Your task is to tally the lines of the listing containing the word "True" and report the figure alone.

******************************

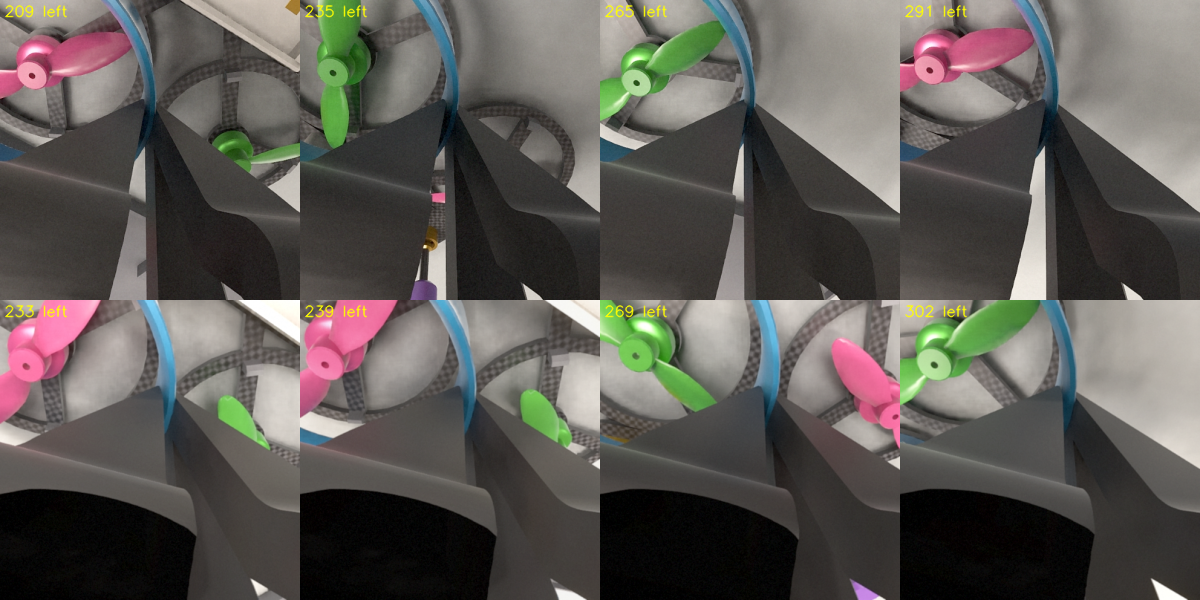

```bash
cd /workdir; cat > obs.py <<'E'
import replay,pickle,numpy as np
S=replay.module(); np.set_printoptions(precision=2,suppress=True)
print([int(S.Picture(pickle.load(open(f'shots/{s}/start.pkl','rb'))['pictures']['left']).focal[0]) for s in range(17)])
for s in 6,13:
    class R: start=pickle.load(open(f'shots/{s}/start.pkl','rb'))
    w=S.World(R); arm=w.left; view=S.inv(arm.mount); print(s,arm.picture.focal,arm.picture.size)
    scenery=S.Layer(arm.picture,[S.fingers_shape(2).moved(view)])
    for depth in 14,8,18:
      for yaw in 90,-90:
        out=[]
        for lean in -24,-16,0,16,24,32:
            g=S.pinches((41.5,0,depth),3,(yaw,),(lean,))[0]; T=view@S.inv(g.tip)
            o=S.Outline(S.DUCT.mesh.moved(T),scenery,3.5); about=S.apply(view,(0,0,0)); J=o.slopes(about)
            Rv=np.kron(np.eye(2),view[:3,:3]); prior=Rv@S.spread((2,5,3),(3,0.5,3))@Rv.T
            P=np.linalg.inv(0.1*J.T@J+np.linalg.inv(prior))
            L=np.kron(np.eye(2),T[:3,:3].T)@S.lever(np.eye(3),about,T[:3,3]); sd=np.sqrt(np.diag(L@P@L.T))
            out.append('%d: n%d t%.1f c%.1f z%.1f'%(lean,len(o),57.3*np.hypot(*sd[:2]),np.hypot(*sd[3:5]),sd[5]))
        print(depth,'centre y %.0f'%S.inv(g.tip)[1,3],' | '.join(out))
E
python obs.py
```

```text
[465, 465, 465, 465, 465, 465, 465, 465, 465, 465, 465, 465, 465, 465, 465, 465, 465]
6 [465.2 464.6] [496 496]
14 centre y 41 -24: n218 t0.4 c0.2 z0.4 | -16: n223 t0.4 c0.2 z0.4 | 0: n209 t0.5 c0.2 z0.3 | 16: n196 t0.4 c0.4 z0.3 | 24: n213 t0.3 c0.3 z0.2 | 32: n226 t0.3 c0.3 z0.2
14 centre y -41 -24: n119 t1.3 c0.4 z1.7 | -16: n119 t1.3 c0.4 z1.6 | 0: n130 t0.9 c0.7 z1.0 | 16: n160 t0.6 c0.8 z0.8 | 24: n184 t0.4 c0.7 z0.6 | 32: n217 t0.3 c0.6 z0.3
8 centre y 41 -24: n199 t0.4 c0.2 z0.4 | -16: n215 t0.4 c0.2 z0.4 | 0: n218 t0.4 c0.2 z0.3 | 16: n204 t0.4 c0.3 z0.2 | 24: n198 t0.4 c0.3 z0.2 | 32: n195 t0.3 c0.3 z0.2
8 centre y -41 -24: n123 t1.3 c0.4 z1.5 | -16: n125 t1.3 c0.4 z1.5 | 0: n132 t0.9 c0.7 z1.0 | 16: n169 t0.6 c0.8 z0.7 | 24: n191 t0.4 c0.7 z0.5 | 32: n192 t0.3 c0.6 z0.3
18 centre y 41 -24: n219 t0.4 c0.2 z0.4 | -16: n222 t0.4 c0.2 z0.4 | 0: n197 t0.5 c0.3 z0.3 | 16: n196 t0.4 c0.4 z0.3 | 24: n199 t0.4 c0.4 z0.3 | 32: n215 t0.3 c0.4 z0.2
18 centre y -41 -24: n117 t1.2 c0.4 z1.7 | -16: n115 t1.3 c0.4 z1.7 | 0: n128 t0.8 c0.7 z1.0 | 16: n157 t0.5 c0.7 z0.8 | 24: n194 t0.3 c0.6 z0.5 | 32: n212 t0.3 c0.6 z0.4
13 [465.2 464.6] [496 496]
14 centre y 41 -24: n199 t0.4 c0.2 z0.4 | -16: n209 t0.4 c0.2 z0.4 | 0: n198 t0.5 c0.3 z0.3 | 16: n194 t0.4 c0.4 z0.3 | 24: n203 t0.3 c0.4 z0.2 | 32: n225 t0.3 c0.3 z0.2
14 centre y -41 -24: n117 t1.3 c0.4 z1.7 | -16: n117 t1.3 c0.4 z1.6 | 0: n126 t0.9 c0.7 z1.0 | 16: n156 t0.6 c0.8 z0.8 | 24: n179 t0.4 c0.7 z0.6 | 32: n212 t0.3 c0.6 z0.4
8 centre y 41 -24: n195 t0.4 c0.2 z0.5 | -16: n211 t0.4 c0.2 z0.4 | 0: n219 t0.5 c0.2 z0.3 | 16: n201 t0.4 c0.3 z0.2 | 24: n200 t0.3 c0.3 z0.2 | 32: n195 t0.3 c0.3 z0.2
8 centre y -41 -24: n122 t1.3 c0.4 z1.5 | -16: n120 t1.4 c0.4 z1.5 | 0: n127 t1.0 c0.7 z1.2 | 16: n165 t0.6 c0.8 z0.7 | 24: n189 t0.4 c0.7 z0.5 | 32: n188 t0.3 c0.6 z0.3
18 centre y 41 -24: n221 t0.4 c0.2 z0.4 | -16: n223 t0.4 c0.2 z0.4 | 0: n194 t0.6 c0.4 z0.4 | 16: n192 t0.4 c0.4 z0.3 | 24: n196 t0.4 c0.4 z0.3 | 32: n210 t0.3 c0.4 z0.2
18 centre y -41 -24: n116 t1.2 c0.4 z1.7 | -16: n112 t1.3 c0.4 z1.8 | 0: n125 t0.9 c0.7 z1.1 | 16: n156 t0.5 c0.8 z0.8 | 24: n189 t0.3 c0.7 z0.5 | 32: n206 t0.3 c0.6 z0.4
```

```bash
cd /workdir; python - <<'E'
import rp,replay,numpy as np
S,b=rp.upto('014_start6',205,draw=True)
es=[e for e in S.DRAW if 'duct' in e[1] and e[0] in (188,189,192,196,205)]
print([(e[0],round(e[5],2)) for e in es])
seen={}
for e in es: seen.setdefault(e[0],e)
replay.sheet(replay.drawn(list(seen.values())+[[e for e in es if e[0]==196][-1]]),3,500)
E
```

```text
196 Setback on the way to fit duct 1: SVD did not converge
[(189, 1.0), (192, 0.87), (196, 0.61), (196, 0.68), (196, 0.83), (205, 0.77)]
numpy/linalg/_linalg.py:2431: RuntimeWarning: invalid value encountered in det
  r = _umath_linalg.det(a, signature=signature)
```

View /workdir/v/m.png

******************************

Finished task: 2